Lithium - the metal of the future with a futures problem

LONDON (Reuters) - Lithium is the metal that will power the coming electric vehicle (EV) revolution.

The build-out of a lithium-ion battery chain, however, is at risk from depressed pricing and a lack of investment in new capacity.

“Money needs to start flowing into the lithium market quickly, or the road to electrification will be stunted by lithium supply, in even the most conservative of forecasts.”

That warning from specialist consultancy Benchmark Minerals Intelligence (BMI) was written in July last year. (“Lithium’s Price Paradox”)

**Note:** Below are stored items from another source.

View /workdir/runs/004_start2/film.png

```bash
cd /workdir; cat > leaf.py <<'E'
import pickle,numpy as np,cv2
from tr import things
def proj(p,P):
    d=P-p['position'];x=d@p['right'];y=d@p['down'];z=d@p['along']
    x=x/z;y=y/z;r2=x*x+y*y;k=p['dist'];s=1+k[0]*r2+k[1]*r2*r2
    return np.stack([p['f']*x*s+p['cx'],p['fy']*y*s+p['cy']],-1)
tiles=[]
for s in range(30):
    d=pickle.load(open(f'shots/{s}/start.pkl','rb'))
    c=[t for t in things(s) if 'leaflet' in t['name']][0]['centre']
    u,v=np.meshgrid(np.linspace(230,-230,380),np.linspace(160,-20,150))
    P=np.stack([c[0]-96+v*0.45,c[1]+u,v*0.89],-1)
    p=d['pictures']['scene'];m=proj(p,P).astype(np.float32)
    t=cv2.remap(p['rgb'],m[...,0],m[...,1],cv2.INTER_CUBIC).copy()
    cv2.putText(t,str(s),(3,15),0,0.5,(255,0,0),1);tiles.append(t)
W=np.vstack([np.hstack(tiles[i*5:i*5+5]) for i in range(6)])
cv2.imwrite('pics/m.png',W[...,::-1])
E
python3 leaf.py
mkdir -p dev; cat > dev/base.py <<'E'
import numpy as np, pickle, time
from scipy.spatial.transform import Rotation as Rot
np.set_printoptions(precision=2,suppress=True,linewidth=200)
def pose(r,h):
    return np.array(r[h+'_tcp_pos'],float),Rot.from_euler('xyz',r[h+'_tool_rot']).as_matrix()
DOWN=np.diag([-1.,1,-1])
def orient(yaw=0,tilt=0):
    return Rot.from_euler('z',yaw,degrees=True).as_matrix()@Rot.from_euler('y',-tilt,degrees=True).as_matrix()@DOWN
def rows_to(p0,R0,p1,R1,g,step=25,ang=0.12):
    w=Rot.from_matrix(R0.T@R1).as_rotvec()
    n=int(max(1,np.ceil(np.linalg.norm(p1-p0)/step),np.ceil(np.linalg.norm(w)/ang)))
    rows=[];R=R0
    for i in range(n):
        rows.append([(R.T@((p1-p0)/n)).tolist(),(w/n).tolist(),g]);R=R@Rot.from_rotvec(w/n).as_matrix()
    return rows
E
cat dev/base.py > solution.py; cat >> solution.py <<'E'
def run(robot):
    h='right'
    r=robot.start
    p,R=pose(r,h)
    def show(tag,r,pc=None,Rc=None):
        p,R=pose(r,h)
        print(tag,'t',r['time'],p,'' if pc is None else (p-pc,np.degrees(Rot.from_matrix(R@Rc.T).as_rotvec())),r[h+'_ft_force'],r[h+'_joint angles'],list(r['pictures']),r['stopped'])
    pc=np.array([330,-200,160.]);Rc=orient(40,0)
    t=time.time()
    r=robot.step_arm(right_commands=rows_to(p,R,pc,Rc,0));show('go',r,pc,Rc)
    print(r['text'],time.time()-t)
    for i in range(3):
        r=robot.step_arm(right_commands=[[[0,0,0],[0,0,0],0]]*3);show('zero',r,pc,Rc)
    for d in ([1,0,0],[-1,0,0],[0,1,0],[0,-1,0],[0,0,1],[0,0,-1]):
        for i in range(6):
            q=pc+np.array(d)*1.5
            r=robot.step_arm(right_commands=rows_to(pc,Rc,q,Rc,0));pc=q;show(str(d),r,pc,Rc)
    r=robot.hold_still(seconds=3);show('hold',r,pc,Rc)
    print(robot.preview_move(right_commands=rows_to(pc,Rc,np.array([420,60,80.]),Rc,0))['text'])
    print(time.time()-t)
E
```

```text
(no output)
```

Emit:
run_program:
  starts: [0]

Since then prices have slid further and COVID-19 has massively disrupted both battery manufacturing and end-use demand in a collapsing automotive sector.

Established lithium producers have cut output and deferred expansions. The junior players who joined the lithium rush of three years ago have left in search of other mineral bounty.

The renewed paradox is that with politicians focusing auto sector rescue packages on EVs, particularly in Europe, lithium supply should be gearing up not gearing down.

Its inability to do so is because the metal of the future still has no price visibility.

Graphic: Fastmarkets lithium carbonate price assessments

SEEING INTO THE FUTURE

Low prices have seen financing dry up for the lithium production sector.

Banks are more likely to commit to a new metals project if they have an idea of what the price might be when production starts - often a time lag of several years - and even more so if they can use a futures market to hedge some of the price risk they’re taking.

Lithium doesn’t offer such financing comfort. The London Metal Exchange (LME) has a potential contract in the works but it’s still months away and initial producer reaction has been cautious.

The market’s current pricing remains opaque and fractured. Fastmarkets, the LME’s pricing partner, assesses 27 prices in the lithium production chain from hard-rock spodumene to high-purity lithium hydroxide.

Lithium producers contend that even that level of coverage doesn’t capture the diversity of what is a bespoke product tailored for individual battery-maker specifications.

How, the argument follows, can you “commoditize” what isn’t a commodity?

This focus on semantics risks obscuring why any industrial sector needs future price visibility in the first place.

“It comes down to price behavior,” according to Martin Abbott, former head of the LME and current head of globalCOAL, an online coal trading platform.

“If the nature of the market is such that the price is going to move around, then actually it’s the price behavior that drives the need” for a futures price curve, Abbott told BMI’s recent “EV-Fest” forum.

BOOM, BUST...AND BOOM

Judged by this metric, lithium looks in desperate need of some futures transparency.

The price boom of 2016-2017 has been followed by a price bust as too much new production came onstream too soon.

The industry was still working through the glut when the coronavirus caused a demand shock, compounding the sense of oversupply.

Yet a new demand surge is already looming in the form of the multiple “green stimulus” packages as governments try and kick-start locked-down economies.

You don’t have to be a market genius to see that another price boom is coming sooner or later as an under-powered supply chain has to catch up with the next demand surge.

Lithium may not be a “commodity” in the dictionary sense but it’s definitely behaving like one price-wise.

COMMON STANDARDS

Lithium’s challenge, according to Abbott, is to find a standard or set of standards that is applicable to a product that is not chemically standard.

This is how markets such as copper work.